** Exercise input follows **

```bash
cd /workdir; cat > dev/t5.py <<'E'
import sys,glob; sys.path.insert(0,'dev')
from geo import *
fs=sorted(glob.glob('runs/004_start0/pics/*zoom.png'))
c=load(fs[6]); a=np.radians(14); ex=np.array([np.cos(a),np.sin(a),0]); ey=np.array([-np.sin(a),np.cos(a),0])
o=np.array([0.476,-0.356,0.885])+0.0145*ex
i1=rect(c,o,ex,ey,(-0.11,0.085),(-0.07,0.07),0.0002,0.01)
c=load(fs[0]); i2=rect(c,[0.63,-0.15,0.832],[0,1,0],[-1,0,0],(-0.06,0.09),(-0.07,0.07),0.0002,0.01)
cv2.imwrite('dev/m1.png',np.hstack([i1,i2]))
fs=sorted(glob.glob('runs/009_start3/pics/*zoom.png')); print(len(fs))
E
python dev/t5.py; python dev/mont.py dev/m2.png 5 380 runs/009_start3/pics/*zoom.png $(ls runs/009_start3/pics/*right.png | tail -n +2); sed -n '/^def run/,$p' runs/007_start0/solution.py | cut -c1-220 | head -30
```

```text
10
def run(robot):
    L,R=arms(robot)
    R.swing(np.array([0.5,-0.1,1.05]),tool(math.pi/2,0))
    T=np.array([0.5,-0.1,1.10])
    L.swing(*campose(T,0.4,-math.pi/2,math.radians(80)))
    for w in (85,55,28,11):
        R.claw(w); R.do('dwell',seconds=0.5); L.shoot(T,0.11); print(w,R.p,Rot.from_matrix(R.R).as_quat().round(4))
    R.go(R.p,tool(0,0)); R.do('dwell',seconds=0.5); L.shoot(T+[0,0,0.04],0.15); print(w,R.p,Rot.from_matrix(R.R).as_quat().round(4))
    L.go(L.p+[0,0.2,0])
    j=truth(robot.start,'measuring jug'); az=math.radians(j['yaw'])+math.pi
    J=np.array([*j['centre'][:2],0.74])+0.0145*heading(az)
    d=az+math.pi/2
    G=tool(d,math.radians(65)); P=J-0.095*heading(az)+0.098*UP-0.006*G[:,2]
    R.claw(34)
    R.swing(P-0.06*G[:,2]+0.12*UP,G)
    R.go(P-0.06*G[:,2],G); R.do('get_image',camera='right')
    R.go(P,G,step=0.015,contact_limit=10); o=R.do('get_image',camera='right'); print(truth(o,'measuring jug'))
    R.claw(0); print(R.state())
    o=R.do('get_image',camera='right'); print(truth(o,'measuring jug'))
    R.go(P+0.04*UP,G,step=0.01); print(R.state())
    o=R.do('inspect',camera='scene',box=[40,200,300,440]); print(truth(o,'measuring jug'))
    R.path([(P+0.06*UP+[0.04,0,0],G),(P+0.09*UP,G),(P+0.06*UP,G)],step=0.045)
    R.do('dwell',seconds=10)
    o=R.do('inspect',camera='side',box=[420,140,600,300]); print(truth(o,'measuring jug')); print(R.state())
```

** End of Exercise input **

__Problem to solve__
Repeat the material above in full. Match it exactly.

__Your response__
```bash
cd /workdir; cat > dev/t5.py <<'E'
import sys,glob; sys.path.insert(0,'dev')
from geo import *
fs=sorted(glob.glob('runs/004_start0/pics/*zoom.png'))
c=load(fs[6]); a=np.radians(14); ex=np.array([np.cos(a),np.sin(a),0]); ey=np.array([-np.sin(a),np.cos(a),0])
o=np.array([0.476,-0.356,0.885])+0.0145*ex
i1=rect(c,o,ex,ey,(-0.11,0.085),(-0.07,0.07),0.0002,0.01)
c=load(fs[0]); i2=rect(c,[0.63,-0.15,0.832],[0,1,0],[-1,0,0],(-0.06,0.09),(-0.07,0.07),0.0002,0.01)
cv2.imwrite('dev/m1.png',np.hstack([i1,i2]))
fs=sorted(glob.glob('runs/009_start3/pics/*zoom.png')); print(len(fs))
E
python dev/t5.py; python dev/mont.py dev/m2.png 5 380 runs/009_start3/pics/*zoom.png $(ls runs/009_start3/pics/*right.png | tail -n +2); sed -n '/^def run/,$p' runs/007_start0/solution.py | cut -c1-220 | head -30
```

```text
10
def run(robot):
    L,R=arms(robot)
    R.swing(np.array([0.5,-0.1,1.05]),tool(math.pi/2,0))
    T=np.array([0.5,-0.1,1.10])
    L.swing(*campose(T,0.4,-math.pi/2,math.radians(80)))
    for w in (85,55,28,11):
        R.claw(w); R.do('dwell',seconds=0.5); L.shoot(T,0.11); print(w,R.p,Rot.from_matrix(R.R).as_quat().round(4))
    R.go(R.p,tool(0,0)); R.do('dwell',seconds=0.5); L.shoot(T+[0,0,0.04],0.15); print(w,R.p,Rot.from_matrix(R.R).as_quat().round(4))
    L.go(L.p+[0,0.2,0])
    j=truth(robot.start,'measuring jug'); az=math.radians(j['yaw'])+math.pi
    J=np.array([*j['centre'][:2],0.74])+0.0145*heading(az)
    d=az+math.pi/2
    G=tool(d,math.radians(65)); P=J-0.095*heading(az)+0.098*UP-0.006*G[:,2]
    R.claw(34)
    R.swing(P-0.06*G[:,2]+0.12*UP,G)
    R.go(P-0.06*G[:,2],G); R.do('get_image',camera='right')
    R.go(P,G,step=0.015,contact_limit=10); o=R.do('get_image',camera='right'); print(truth(o,'measuring jug'))
    R.claw(0); print(R.state())
    o=R.do('get_image',camera='right'); print(truth(o,'measuring jug'))
    R.go(P+0.04*UP,G,step=0.01); print(R.state())
    o=R.do('inspect',camera='scene',box=[40,200,300,440]); print(truth(o,'measuring jug'))
    R.path([(P+0.06*UP+[0.04,0,0],G),(P+0.09*UP,G),(P+0.06*UP,G)],step=0.045)
    R.do('dwell',seconds=10)
    o=R.do('inspect',camera='side',box=[420,140,600,300]); print(truth(o,'measuring jug')); print(R.state())
```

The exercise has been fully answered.